From: Ron Baalke <baalke_at_meteoritecentral.com>
Date: Tue, 4 Dec 2012 11:05:51 -0800 (PST)
Message-ID: <201212041905.qB4J5pkH017919_at_zagami.jpl.nasa.gov>

Dec. 4, 2012

Dwayne Brown
Headquarters, Washington
dwayne.c.brown at nasa.gov

Guy Webster
Jet Propulsion Laboratory, Pasadena, Calif.
guy.webster at jpl.nasa.gov

RELEASE: 12-418


SAN FRANCISCO -- The latest work assignment for NASA's long-lived Mars
rover Opportunity is a further examination of an area where the robot
just completed a walkabout.

"If you are a geologist studying a site like this, one of the first
things you do is walk the outcrop, and that's what we've done with
Opportunity," said Steve Squyres, the mission's principal
investigator at Cornell University in Ithaca, N.Y.

Coming up on its ninth anniversary, Opportunity still is a capable
robotic explorer.
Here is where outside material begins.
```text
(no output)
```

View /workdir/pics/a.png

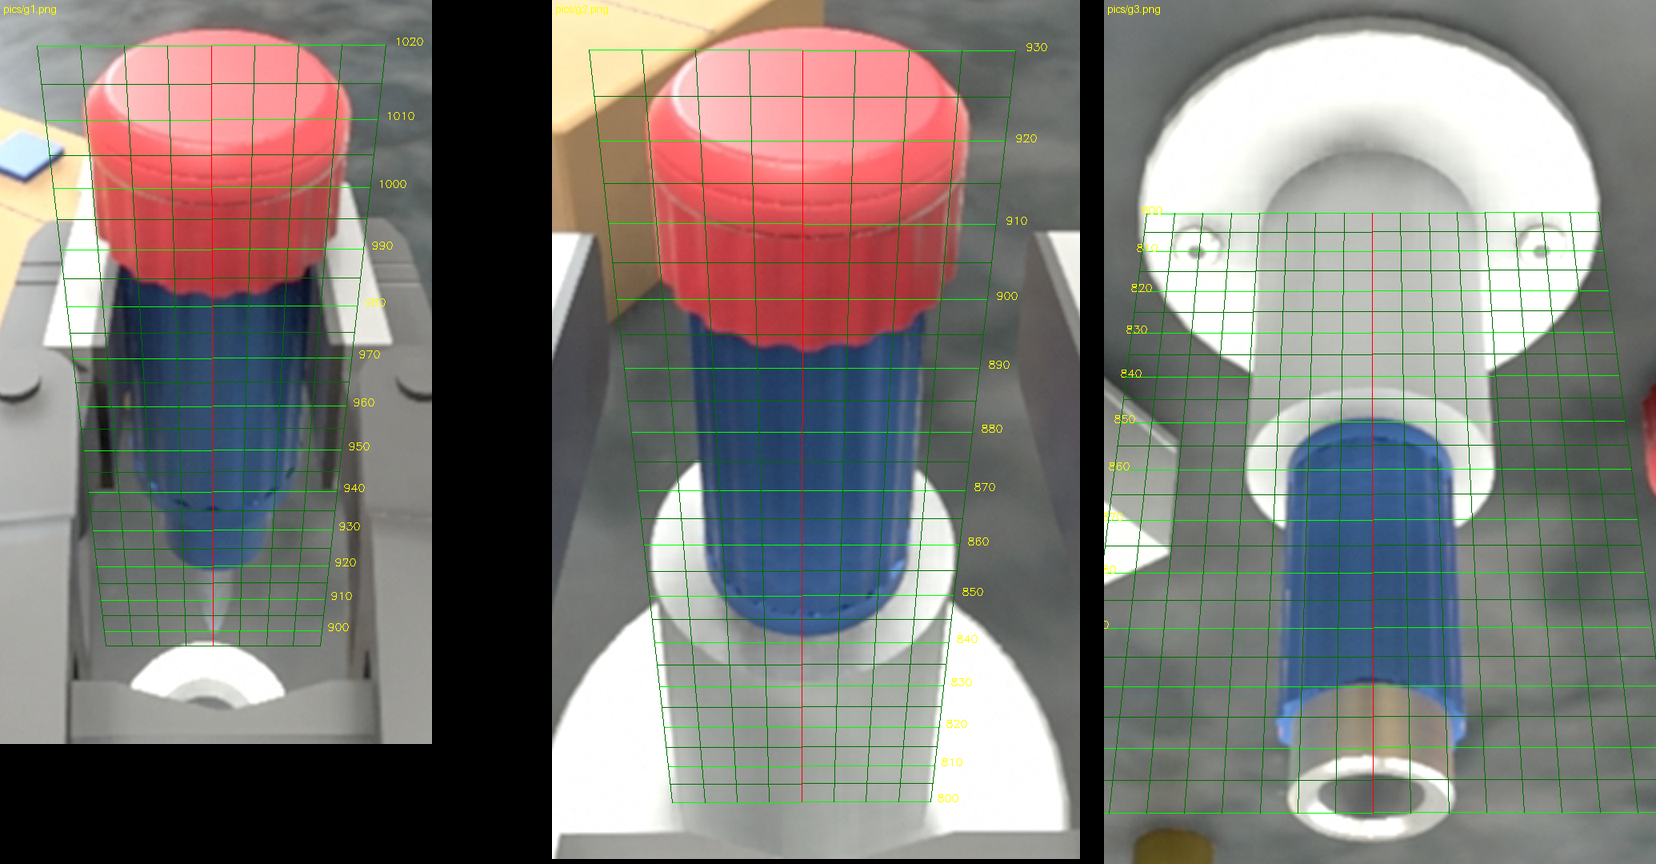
It has been investigating a crater-rim site where
observations from orbiting Mars spacecraft detected traces of clay
minerals, which form under wet, non-acidic conditions that can be
favorable for life. The rover's current activities were presented at
the Fall Meeting of the American Geophysical Union in San Francisco.

The rover team chose this site as a driving destination years earlier.
The site is named Matijevic Hill in honor of the late Jacob
Matijevic, who led the engineering team for the twin Mars exploration
rovers Spirit and Opportunity for several years.

Opportunity drove about 1,160 feet (354 meters) in a counterclockwise
circuit around Matijevic Hill in October and November, bringing the
total miles driven on the mission to 22 miles (35.4 kilometers).
Researchers used the rover to survey the extent of Matijevic Hill
outcrops and identify the best places to investigate further.

"We've got a list of questions posed by the observations so far,"
Squyres said. "We did this walkabout to determine the most efficient
use of time to answer the questions. Now we have a good idea what
we're dealing with, and we're ready to start the detailed work."

The hill is on the western rim of Endeavour Crater, a bowl 14 miles
(22 kilometers) in diameter. An impact from a celestial object dug
this crater more than 3 billion years ago, pushing rocks onto the rim
from a greater depth than Opportunity reached during its first
several years on Mars. Since the impact, those rocks may have been
altered by environmental conditions. Sorting out the relative ages of
local outcrops is a key to understanding the area's environmental

"Almost nine years into a mission planned to last for three months,
Opportunity is fit and ready for driving, robotic-arm operations and
communication with Earth," said the mission's deputy project
scientist, Diana Blaney, of NASA's Jet Propulsion Laboratory (JPL) in
Pasadena, Calif.

Two outcrops of high interest on Matijevic Hill are "Whitewater Lake"
and "Kirkwood." Whitewater Lake is light-toned material that science
team members believe may contain clay. Kirkwood contains small
spheres with composition, structure and distribution that differ from
other iron-rich spherules, nicknamed blueberries, that Opportunity
found at its landing site and throughout the Meridiani Planum area it
has explored. Squyres calls the Kirkwood spheres "newberries."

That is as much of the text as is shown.